《宝剑记》

明代初期剧本创作没有建树,仍然是高明的《琵琶记》和“四大传奇”(《荆钗记》、《白兔记》、《拜月记》、《杀狗记》)成就最高,舞台演出最受观众欢迎。其余新作受当时统治思想控制,与杂剧一样也在宣扬封建道德,像《五伦全备记》、《香囊记》之类,陈腐朽烂。所以,明初到嘉靖这一百多年,是戏曲的低潮阶段。李开先《宝剑记》的问世,表明传奇创作开始出现新气象,有了新发展。

李开先(1502~1568),字伯华,山东章丘人。嘉靖八年进士,因上疏抨击朝政,被削职为民。40岁后归家,隐逸终老。他“知填词,知小令,知长套,知杂剧,知戏文,知院本……善作能歌。”(姜大成《宝剑记》后序)家中收藏词曲著述非常丰富。他的《宝剑记》演的是林冲的故事,但情节与《水浒传》不完全一样。可能作者主要吸收的是《宣和遗事》、元杂剧和民间传说的资料。

《宝剑记》的情节是这样的:北宋徽宗时,豹子头林冲兼有文武之才。因为上表弹劾童贯,得罪奸党被降职。后来得到张叔夜举荐,做了禁军教师。太尉高俅,是童贯一党,朝中得势。高俅派人借采办花石纲建造宫室之名劳民伤财。林冲考虑再三决意“愿溅一腔腥血,疏献九重宫阙”!童、高设计陷害林冲,借口用林冲祖传宝剑做样子,令他带剑到殿帅府白虎堂,诬他“刺杀上官”,问成死罪。

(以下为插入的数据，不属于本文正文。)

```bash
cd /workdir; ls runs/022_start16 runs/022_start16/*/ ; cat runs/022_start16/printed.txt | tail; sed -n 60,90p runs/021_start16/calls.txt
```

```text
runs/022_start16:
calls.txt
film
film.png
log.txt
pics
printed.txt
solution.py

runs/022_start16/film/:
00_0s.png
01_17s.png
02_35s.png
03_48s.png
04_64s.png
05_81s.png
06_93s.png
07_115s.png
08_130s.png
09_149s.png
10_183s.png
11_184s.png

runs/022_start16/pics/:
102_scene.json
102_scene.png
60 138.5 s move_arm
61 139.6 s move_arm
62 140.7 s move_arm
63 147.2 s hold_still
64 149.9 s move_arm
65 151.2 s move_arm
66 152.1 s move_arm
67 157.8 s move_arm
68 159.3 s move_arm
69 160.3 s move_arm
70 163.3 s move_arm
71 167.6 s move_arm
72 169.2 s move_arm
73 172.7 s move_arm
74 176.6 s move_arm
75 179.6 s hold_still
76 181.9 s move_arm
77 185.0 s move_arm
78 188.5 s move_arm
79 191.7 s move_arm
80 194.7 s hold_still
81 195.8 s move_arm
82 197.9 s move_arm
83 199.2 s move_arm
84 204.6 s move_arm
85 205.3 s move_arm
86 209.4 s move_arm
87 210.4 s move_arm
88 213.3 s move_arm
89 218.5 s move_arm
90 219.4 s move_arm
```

林冲之妻张贞娘,拼死击鼓鸣冤,使林冲逃过一死,但被刺字发配沧州。途中林冲险些被解差董超、薛霸杀害,幸亏得到鲁智深的救助。老母和贞娘在京音讯不知。一日,贞娘去庙中烧香乞佑,被高俅之子高朋撞见。高朋贪谗美貌,上前调戏,遭到贞娘怒斥。高朋即以高俅名义修书,差陆谦去沧州,令驿丞十日内结果林冲性命。两番加害,林冲都侥幸逃生。草料场林冲终于处死杀手,趁着雪影天光,投奔柴进而去。朝中高俅闻奏,调动官兵前往捉拿。于是,林冲铁心反上梁山。

高朋趁危再向贞娘逼婚。林母自尽。使女锦儿假扮贞娘从嫁,拖延三日,使贞娘逃出往梁山寻夫。

林冲在梁山被任命为总领大将,攻打汴京,捉拿高俅。洪太尉奏准朝廷,赦林冲不死,加职二级;将高俅父子押送林冲军前,就地处死。林冲领职归顺,与贞娘团聚。

《宝剑记》中林冲与高俅的矛盾主要是因为反对奸臣专权,并非因妻子被调戏这样的家事。林冲曾两次上本,弹劾高俅借采办花石纲建造宫室,祸国殃民招致塞上干戈。他的妻子张贞娘深明大义,劝夫犯颜直谏,并为夫击鼓鸣冤。林冲发配后,才有高衙内企图霸占贞娘之事。从主题而论,《宝剑记》突出的是忠与奸的政治斗争,更深刻,社会背景更开阔。同时也使林冲的形象不像《水浒传》中那样忍气吞声,而是个痛恨权奸、忧时爱国的忠义之士,性格刚强得多。但结局仍然是被招安,而且剧中林冲、贞娘、林母、锦儿,“忠孝节义”俱全,又是在体现明代前期注重封建道德宣传的时代精神。然而也不能单凭这一点来论优劣。《水浒传》强调“逼反”的过程,也许倒是小说影响大于《宝剑记》的原因之一。

《宝剑记》还是文人写戏,缺少舞台实践,所以擅辞曲,而拙排场调度。此剧现在已没有全剧上演,只有“鸣冤”、“林冲夜奔”两出还能演出。昆曲中的《夜奔》与《宝剑记》第37出曲辞只有少数字的改动。这段戏,身段繁重,从头至尾不停歇地边唱边舞,难度很大。演员有“男怕夜奔,女怕思凡”之说,就是指这一段戏。侯永奎、李少春、裴艳玲都以演《林冲夜奔》而知名。